German chocolate has nothing to do with Germany. “History. In 1957, a recipe for “German’s Chocolate Cake” appeared as the “Recipe of the Day” in The Dallas Morning News. It was created by Mrs. George Clay, a homemaker from Dallas, Texas, and used the baking chocolate introduced in 1853 by American baker Samuel German for the Baker’s Chocolate Company.”
After reading reviews I decided I was up for the challenge! I made coffee as the water, then brought it to a boil (don’t burn it). I also added a few tablespoons in the frosting with a little extra powdered sugar and evaporated milk. I toasted the coconut and pecans. (Probably not necessary). Pay attention to where you’re at in the recipe since you will make 3 different items. For the cake, I was concerned about adding the boiling liquid to the egg yolk mixture that it would curdle so I slowly added it. Not wanting to over stir either. My round pans took about 37 min. to cook through, used a toothpick to verify. Slightly sunk in the center. 🙁 Frosting hid that part. I would guess it took 2 hours to complete this plus clean up time of course! Great with a glass of milk! My husband still gave it an A+. It was a lot of work, maybe I was stressed after reading reviews. If I make it again I might go slightly easy on the boiling liquid and buttermilk (I made my own using milk with 1/2 tsp. lemon and apple cider vinegar). This recipe is good, you need to pay attention every step of the way. I think it tastes better when someone else does all of the work. LOL! Best of luck! 🙂
Delicious!! German chocolate is my sisters favorite and I surprised her with this cake for her birthday. We both agreed it was in the top 2 of all the cakes I’ve made. The only adjustment i made was to add additional powdered sugar to the frosting (once i had layered and frosted the cake) to thicken it up so i could add some decorative detail around the border. Next time I will simply put it (as made) in a piping bag in the fridge for a few minutes. 5+stars!!
Doesn’t work well as cupcakes or bar cakes. It cooks out of pan before done. Looks like I burnt them. But still raw to touch
Do you melt the butter completely for the buttercream or does it mean softened butter?

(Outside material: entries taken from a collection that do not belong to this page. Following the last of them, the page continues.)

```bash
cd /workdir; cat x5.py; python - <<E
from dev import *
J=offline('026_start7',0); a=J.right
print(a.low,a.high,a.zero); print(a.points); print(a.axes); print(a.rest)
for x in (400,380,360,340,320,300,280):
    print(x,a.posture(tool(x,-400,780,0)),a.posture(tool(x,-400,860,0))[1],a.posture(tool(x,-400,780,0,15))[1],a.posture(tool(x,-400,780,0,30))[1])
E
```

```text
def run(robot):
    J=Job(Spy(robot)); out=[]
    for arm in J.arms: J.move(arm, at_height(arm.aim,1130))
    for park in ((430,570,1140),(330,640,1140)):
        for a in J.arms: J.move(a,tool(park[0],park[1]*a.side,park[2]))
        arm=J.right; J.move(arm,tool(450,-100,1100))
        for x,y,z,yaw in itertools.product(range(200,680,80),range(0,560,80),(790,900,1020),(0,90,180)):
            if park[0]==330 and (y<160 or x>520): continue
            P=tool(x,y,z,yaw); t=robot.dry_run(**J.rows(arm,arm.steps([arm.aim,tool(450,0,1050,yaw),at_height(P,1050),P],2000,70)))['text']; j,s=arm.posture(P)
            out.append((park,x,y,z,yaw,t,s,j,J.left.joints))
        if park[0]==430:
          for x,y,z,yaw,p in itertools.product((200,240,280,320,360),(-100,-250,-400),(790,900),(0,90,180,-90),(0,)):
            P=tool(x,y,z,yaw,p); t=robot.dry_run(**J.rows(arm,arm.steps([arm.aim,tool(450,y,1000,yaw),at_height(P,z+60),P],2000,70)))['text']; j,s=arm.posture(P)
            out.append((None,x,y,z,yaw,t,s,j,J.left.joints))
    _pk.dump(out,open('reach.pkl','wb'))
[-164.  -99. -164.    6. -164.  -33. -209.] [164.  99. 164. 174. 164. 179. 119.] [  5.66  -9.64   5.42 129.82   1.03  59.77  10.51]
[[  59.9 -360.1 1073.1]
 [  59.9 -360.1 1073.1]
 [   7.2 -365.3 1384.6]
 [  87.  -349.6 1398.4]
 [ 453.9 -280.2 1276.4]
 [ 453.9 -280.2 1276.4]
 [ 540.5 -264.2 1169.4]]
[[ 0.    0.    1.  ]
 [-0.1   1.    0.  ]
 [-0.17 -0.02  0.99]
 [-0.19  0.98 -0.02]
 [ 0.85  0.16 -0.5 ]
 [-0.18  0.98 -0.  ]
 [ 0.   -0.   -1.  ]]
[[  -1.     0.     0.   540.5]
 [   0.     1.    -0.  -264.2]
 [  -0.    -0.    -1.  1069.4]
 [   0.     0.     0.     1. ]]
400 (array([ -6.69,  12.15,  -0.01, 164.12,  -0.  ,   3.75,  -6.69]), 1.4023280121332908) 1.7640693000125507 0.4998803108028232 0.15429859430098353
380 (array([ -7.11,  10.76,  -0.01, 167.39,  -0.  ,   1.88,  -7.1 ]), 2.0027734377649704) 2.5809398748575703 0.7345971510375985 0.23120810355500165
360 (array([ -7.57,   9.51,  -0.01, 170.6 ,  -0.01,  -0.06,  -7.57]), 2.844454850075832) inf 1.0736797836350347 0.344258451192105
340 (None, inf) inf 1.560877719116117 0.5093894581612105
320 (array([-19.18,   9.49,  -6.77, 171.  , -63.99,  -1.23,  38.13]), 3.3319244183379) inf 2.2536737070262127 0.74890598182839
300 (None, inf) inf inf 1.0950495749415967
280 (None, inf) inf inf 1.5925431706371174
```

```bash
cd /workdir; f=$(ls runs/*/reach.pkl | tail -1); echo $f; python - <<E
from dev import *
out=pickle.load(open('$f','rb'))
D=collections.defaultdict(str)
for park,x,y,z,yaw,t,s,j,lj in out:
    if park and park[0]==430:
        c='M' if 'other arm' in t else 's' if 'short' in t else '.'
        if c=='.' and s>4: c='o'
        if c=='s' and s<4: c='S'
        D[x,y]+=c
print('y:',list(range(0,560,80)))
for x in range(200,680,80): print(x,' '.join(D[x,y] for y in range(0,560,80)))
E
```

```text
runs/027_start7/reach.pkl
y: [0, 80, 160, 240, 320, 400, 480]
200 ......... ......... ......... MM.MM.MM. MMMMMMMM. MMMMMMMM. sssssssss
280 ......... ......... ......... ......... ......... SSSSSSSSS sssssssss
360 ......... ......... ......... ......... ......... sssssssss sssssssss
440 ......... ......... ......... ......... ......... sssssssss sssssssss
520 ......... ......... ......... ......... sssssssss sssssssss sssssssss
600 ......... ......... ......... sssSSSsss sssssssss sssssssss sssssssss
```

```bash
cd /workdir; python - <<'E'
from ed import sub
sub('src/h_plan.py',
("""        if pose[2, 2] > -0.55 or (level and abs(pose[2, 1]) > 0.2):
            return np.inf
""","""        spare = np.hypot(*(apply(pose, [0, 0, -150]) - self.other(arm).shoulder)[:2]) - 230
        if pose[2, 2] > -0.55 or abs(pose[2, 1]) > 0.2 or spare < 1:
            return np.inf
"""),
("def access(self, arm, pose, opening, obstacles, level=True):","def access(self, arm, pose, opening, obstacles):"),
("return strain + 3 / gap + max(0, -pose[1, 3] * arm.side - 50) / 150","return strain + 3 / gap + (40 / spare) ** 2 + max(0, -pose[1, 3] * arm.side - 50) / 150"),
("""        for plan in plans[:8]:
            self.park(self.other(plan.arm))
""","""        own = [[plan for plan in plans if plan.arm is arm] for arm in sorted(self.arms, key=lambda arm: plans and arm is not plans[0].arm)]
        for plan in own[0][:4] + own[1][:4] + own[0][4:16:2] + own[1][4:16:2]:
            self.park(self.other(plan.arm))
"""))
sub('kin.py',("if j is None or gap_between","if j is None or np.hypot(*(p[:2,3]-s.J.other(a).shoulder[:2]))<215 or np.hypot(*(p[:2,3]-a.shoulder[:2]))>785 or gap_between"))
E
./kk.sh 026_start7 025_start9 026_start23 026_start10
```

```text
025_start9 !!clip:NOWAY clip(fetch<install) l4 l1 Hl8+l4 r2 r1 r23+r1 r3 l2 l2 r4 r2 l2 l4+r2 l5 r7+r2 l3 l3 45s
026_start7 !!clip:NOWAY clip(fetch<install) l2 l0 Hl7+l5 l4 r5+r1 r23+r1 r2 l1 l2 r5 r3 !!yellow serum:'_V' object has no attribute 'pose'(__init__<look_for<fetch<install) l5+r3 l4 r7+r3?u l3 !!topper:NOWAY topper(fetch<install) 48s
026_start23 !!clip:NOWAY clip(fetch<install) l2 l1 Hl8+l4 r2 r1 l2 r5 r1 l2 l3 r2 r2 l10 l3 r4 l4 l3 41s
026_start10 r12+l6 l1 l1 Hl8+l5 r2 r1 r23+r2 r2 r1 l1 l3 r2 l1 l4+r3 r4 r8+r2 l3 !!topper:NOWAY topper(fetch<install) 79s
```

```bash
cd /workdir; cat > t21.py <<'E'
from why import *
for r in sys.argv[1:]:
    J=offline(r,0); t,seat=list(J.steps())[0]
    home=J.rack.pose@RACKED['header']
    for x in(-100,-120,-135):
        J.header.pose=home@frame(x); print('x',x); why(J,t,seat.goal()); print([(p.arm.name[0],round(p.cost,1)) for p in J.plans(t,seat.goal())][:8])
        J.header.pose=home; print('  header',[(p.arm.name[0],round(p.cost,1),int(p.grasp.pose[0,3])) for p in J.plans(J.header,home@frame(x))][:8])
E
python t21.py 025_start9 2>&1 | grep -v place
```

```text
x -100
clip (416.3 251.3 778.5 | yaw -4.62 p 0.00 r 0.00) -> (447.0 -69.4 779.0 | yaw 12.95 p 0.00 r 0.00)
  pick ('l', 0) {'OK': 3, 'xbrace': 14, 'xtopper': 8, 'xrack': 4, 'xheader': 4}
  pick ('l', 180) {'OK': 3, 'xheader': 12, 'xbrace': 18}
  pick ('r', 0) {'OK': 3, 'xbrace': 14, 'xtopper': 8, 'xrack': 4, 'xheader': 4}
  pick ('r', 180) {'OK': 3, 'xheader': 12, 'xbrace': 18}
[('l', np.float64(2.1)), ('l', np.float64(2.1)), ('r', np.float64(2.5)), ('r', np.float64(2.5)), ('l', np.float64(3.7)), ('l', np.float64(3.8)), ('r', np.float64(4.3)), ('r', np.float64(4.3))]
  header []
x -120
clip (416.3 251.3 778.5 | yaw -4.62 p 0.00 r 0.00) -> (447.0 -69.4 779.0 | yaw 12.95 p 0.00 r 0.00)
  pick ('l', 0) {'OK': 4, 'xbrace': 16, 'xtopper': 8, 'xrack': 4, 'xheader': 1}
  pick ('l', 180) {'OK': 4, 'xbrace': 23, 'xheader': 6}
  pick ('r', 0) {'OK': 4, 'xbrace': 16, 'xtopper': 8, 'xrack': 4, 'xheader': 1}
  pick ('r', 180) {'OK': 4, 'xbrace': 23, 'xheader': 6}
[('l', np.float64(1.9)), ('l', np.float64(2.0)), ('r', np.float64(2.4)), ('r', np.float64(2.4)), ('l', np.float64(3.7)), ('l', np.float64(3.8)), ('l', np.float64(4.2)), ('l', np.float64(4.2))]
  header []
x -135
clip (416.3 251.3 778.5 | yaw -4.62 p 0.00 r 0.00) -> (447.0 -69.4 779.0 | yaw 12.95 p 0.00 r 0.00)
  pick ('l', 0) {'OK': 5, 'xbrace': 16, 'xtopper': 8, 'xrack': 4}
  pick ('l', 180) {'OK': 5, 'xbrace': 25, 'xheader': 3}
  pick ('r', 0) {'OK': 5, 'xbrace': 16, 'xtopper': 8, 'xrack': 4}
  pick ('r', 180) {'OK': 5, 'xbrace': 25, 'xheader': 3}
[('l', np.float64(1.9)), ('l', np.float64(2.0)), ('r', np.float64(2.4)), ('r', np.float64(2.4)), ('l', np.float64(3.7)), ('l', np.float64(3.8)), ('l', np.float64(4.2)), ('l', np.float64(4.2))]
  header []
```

I made this for my son’s birthday. Per reviews, I increased the flour by 1/4 cup and decreased the water same. My 2 layers came out perfect. They were moist, tender and the flavor was awesome! I also had to add an additional cup of 10X sugar to the chocolate icing because it was way too runny but that worked out as well. All in all, I was satisfied and will definitely save the recipe and will use for any chocolate cakes bc we love it! My son and my grandson both loved the GC cake! Thanks for a great recipe. No problem with the small adjustments I needed to make it work for me.
Oh thanks! I’ll do that. I feel the water took some flavor..but I’m not an expert baker or bake often so I cannot disagree with the recipe! Hahaha. Will try your modifications
Delicious chocolate cake. It seems more of a dark chocolate cake than what I think of as German Chocolate. But it was very good!
Made this for my father-in-law’s birthday. German Chocolate is his favorite. This was a BIG hit. Delicious, moist and layered well as a 3-teired cake. I don’t care for coconut or pecans. But, this was so delicious that I’ll be on the hunt for an alternative filling. Thanks!
made for my fiancé’s birthday and was delish! I have never used boiling water in a cake recipe, but it’s impossible to make this cake taste any better!
Wow!!
Made this German chocolate cake for my husband’s birthday 🎂 we loved it so moist a delicious 😋
I wish I could have taken a photo it looked like bakery bought.
Thank you for this delicious recipe easy to follow too!!